C'est ici que S. Rosman avance quelques hypothèses :

- Une conception différente de la maladie :

naturelle aux Pays-Bas avec un déroulement à respecter, un mal contre lequel il faut lutter en France.

 

- Une perception différente du médicament :

-un produit chimique nocif aux Pays-Bas un outil essentiel de réponse à la plainte en France.

- Une place différente du médicament dans l'arsenal thérapeutique :

centrale en France, secondaire aux Pays-Bas.

- Une distribution différente du médicament : banalisée en France (des boites anonymes), personnalisée aux Pays-Bas (un sachet pour un patient).
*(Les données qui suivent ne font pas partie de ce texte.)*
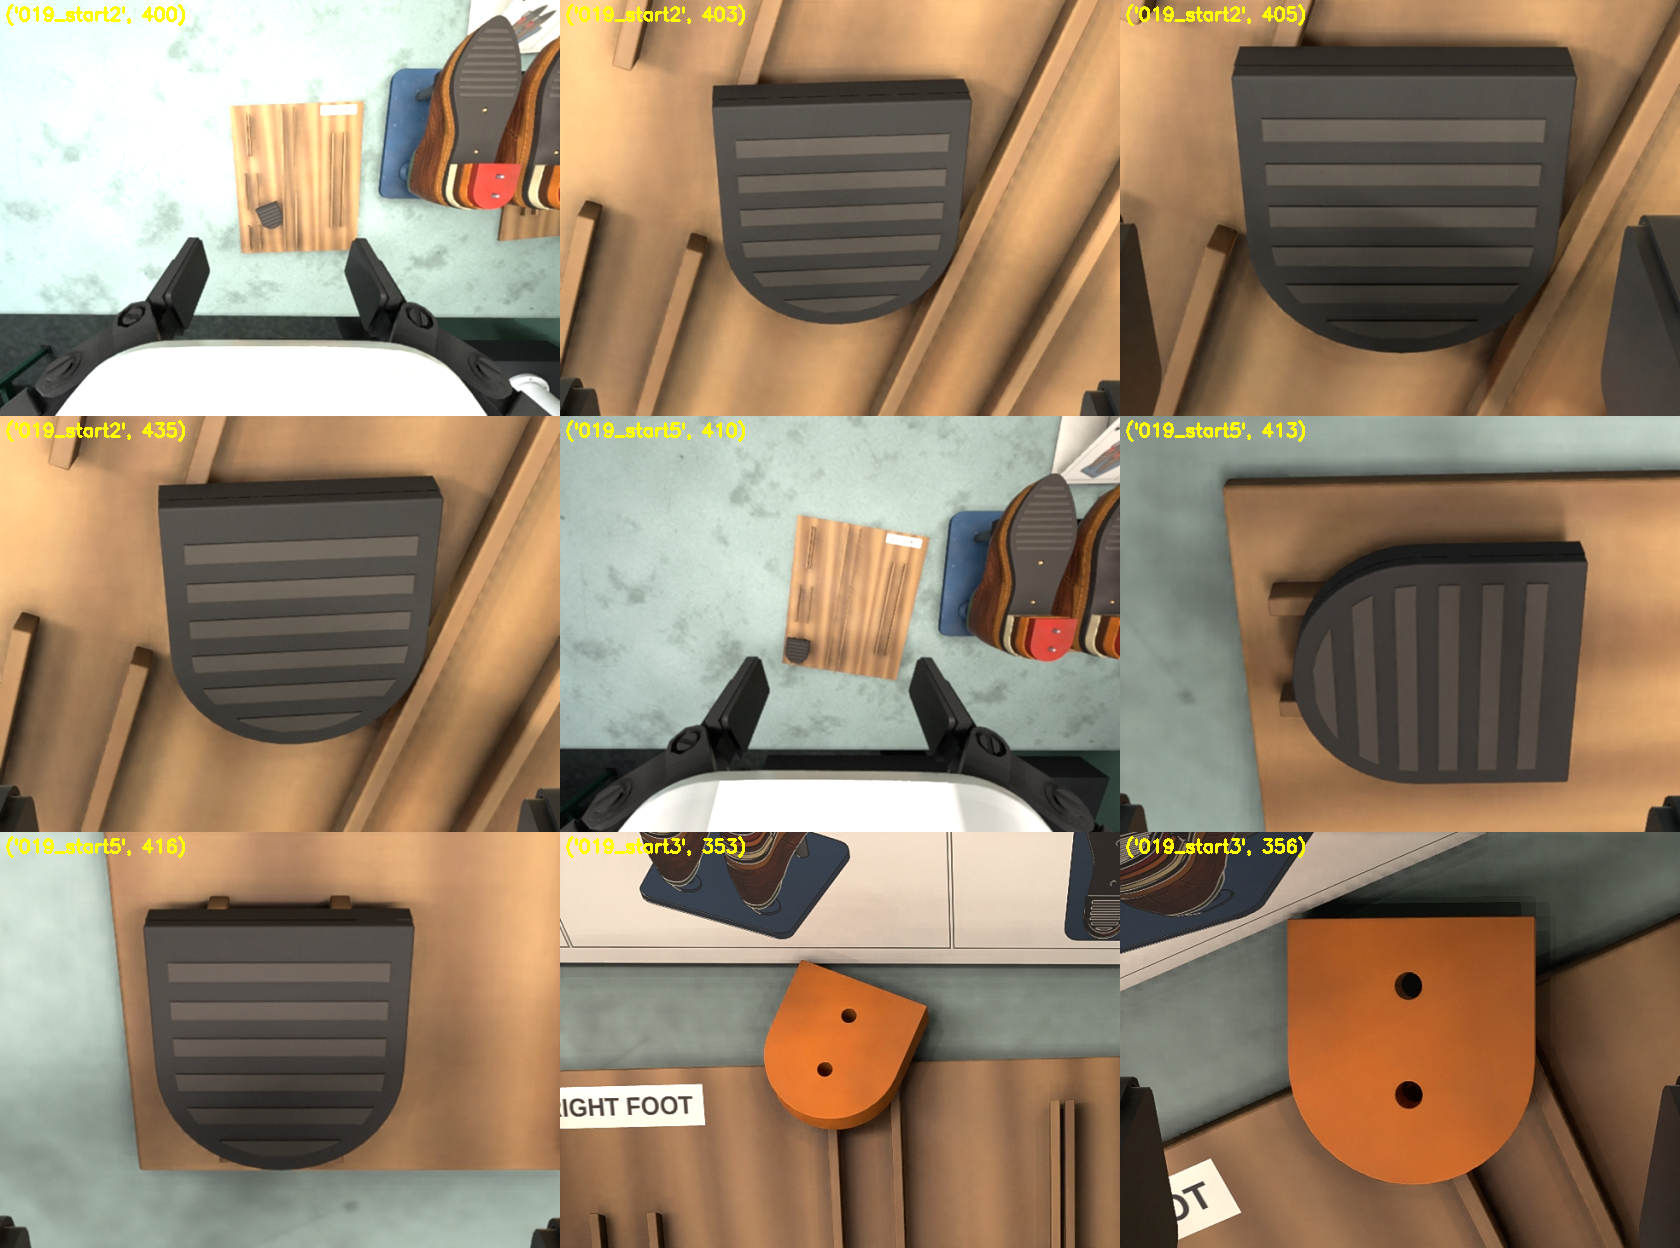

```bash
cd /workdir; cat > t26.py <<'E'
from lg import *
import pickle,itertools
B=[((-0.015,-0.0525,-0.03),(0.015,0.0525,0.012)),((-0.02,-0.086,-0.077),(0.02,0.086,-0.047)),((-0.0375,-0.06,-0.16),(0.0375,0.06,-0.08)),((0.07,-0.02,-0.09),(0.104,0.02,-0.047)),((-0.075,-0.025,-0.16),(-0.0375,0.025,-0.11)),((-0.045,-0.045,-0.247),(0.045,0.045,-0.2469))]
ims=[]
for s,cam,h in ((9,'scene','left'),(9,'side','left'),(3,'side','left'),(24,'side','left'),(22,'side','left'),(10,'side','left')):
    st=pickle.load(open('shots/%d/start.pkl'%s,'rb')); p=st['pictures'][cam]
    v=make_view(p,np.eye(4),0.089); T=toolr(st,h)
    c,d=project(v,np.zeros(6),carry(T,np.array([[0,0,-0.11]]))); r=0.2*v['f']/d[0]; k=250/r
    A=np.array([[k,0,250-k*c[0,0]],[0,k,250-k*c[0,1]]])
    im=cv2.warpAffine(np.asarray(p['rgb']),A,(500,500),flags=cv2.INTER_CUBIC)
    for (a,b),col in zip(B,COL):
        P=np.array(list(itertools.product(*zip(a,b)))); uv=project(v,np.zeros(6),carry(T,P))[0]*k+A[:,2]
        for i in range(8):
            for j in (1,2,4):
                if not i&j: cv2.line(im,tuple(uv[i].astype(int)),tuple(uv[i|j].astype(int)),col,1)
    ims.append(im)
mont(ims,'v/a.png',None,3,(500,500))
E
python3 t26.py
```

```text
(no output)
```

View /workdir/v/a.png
- La place du médicament au domicile : personnalisée aux Pays-Bas (ma table de chevet), plus collective en France (l'armoire à pharmacie de la salle de bains).

 

- Des systèmes de santé différents :

- Le recours plus facile et rapide au médecin en France (l'arrêt de travail...).

- Les effets pervers du paiement à l'acte : il me paie et donc je dois lui donner.

- La concurrence entre les médecins : je ne veux pas lui déplaire et j'ai peur qu'il ne me quitte.

 

- Le rôle du médecin généraliste

- Un conseiller de santé : des conseils d'hygiène de vie et une responsabilisation du patient aux Pays-Bas / le paternalisme en France.

- Le médicament permettant de renforcer la légitimité professionnelle (ma compétence jugée sur la qualité de mon ordonnance) et de justifier, a posteriori, la démarche de consultation du patient.

- La surcharge de travail : la rédaction de l'ordonnance permettant de mettre un terme à la consultation, de satisfaire le patient.

 

Le tout est sous tendu par le contexte culturel :

anglo- saxon et protestant aux Pays-Bas, latin et catholique en France.

«Ainsi, l'homme qui, à la différence du singe adore le médicament, possède le privilège de manger sans faim, boire sans soif, de s'accoupler sans déterminisme endocrinien, de consommer des médicaments, de les aimer sans propriété pharmacodynamique raisonnable»
(P. Montastruc, cité dans Prescrire 254).

Essayons de comprendre cette exception culturelle, d'affiner les raisons de notre comportement de prescripteur atypique (de médicament mais sans doute également d'examens complémentaires : pourquoi tant de biologie et d'imagerie et aussi peu de TDR?) pour tenter de l'infléchir.

Et, dans le domaine de l'antibiothérapie, c'est une des missions d'Antibiolor.

Dr J. Birgé, Vice Président du Réseau Antibiolor

 

(1) S. Rosman. La pratique de la prescription des médecins généralistes en France et aux Pays Bas. Rapport intermédiaire pour la CNAMTS. Centre de Recherche Médecine, Sciences, Santé, Société (INSERM U750, CNRS UIMR 8169) octobre 2006.

L’auteur de cet article tient à la disposition des lecteurs l'ensemble des références bibliographiques.

Remerciements : à Y. Clémence, qui a bien voulu confier le document de S. Rosman à Jacques Birgé.